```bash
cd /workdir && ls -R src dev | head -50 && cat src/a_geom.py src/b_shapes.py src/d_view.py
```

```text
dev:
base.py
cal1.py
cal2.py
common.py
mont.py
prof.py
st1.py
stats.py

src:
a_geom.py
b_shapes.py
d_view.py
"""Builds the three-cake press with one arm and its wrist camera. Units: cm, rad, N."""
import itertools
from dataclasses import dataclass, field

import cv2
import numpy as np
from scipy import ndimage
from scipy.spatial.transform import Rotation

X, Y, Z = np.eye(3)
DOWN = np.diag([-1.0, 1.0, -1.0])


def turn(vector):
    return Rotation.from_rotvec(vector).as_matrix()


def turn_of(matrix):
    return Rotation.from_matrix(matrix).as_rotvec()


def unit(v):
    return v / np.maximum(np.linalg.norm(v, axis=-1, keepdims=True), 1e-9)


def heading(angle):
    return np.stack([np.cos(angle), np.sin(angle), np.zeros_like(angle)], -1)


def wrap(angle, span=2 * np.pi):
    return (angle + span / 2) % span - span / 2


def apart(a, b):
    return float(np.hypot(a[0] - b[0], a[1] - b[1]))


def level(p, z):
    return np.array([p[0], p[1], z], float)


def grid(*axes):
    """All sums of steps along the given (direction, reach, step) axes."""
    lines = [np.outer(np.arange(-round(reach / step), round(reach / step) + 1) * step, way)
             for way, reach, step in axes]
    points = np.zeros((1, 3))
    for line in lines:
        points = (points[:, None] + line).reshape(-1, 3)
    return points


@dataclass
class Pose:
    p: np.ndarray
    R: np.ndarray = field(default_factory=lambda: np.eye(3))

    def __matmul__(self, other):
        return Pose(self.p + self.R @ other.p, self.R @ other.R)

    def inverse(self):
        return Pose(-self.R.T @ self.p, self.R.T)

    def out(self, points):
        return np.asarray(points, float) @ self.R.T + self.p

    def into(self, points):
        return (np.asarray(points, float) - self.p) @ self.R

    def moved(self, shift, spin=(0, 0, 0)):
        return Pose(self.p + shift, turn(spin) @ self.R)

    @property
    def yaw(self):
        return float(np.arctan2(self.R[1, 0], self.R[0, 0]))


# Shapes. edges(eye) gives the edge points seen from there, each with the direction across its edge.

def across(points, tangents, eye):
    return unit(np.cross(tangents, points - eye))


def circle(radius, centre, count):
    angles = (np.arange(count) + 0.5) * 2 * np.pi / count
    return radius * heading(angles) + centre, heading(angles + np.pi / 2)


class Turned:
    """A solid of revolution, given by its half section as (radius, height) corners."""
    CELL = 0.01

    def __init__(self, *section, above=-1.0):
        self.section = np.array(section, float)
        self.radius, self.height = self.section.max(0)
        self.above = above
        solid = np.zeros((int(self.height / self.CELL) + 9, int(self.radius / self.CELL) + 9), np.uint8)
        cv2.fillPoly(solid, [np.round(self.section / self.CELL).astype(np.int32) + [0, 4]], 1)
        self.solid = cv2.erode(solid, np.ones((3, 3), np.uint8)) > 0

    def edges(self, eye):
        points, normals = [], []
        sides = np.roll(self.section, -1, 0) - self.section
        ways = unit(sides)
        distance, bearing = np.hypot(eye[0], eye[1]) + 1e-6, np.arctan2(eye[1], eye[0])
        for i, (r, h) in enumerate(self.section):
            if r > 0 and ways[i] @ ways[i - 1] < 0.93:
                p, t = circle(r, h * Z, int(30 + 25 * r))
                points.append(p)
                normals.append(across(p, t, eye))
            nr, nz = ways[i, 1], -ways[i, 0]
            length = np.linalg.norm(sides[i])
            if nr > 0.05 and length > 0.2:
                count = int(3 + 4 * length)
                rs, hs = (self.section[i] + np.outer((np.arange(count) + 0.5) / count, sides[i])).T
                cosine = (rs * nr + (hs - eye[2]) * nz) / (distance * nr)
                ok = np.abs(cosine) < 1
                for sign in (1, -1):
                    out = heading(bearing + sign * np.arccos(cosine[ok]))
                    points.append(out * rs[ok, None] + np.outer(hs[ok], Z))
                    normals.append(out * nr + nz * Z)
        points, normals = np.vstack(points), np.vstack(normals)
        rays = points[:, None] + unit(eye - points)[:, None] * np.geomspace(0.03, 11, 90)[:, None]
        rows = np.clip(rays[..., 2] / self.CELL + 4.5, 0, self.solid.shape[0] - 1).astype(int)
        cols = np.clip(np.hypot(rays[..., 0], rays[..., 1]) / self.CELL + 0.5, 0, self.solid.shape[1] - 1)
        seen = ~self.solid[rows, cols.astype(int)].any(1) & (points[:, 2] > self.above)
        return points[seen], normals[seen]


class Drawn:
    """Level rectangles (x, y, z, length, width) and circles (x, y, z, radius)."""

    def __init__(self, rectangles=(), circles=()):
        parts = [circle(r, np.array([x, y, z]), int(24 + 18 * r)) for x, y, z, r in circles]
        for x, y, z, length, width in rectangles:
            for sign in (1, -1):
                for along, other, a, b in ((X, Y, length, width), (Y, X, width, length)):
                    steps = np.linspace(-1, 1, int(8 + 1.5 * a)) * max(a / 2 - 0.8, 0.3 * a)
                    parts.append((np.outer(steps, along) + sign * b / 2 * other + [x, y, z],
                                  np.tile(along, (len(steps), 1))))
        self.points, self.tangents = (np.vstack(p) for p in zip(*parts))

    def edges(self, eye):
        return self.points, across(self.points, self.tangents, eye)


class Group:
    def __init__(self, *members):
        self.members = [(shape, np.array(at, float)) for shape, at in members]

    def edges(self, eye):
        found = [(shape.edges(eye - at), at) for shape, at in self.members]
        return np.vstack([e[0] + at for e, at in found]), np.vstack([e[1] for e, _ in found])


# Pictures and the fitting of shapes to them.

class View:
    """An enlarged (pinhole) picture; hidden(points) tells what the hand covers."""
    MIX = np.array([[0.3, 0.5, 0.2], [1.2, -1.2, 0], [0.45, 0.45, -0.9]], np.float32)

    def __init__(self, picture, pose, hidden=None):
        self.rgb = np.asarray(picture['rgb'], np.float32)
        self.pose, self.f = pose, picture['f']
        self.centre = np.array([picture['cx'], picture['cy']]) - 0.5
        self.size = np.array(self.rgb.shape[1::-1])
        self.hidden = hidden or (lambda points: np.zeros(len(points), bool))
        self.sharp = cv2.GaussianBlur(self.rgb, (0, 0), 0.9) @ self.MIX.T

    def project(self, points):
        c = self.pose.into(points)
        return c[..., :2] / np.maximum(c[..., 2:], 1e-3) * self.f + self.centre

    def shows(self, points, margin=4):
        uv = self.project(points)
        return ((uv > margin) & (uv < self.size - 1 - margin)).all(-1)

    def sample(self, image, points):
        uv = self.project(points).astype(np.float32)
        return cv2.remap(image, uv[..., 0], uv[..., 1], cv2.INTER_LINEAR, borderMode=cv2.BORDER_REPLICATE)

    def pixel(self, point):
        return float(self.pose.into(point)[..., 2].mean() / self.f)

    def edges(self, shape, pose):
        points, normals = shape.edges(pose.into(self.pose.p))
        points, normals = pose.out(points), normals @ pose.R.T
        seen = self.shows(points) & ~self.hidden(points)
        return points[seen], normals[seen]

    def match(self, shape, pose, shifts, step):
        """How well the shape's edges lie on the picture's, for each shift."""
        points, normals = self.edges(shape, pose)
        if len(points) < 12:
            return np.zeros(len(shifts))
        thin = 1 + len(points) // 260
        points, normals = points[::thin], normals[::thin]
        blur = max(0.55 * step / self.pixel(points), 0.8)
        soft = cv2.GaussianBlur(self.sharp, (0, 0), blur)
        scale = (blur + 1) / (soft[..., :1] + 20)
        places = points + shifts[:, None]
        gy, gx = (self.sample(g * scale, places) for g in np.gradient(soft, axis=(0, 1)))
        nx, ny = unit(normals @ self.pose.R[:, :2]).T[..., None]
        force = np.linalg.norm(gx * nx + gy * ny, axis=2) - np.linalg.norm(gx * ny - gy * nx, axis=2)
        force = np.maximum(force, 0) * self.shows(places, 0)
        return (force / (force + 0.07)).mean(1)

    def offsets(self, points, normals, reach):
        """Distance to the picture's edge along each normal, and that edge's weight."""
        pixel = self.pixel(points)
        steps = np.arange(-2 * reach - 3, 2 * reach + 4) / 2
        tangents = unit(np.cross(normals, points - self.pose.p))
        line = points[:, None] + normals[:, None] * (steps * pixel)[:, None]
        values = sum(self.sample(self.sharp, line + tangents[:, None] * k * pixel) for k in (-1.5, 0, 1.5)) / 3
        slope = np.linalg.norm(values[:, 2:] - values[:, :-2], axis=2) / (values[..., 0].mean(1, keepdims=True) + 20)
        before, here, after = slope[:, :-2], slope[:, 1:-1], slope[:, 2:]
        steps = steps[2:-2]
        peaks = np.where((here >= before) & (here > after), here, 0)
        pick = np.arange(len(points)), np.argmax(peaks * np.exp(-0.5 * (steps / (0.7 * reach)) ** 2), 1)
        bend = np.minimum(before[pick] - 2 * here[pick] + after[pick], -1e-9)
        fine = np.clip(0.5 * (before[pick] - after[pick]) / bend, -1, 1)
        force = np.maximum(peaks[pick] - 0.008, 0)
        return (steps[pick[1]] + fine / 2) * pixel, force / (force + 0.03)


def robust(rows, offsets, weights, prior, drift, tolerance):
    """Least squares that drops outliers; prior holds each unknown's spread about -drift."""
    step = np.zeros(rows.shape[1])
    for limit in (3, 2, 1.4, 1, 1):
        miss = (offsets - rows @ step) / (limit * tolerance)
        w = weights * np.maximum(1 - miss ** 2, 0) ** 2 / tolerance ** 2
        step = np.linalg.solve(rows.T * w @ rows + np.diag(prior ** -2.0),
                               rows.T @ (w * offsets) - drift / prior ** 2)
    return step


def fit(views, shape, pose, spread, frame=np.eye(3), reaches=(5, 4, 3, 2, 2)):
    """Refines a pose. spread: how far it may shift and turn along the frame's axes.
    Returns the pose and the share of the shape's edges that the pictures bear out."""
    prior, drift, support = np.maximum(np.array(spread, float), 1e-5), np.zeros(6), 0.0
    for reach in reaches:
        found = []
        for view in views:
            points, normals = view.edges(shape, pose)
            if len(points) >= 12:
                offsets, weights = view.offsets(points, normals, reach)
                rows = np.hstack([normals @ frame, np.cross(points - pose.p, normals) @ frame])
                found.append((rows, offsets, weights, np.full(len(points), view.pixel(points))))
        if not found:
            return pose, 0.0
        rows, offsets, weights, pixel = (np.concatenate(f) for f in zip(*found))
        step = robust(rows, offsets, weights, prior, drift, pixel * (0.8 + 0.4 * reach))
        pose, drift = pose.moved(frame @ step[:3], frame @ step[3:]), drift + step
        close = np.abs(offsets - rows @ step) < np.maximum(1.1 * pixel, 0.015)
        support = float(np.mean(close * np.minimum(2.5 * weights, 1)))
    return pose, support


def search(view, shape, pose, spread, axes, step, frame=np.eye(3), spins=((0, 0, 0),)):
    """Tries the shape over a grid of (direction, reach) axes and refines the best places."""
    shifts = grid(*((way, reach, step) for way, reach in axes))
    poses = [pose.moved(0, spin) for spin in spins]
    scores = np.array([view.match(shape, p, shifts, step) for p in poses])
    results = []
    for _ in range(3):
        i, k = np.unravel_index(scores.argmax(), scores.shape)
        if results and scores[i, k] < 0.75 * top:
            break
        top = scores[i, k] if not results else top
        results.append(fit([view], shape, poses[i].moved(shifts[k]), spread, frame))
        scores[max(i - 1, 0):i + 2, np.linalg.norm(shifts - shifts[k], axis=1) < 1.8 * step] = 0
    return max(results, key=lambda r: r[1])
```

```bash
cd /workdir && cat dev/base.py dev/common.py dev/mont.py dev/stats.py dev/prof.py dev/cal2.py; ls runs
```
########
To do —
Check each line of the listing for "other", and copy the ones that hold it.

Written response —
    def __matmul__(self, other):
        return Pose(self.p + self.R @ other.p, self.R @ other.R)
                for along, other, a, b in ((X, Y, length, width), (Y, X, width, length)):
                    parts.append((np.outer(steps, along) + sign * b / 2 * other + [x, y, z],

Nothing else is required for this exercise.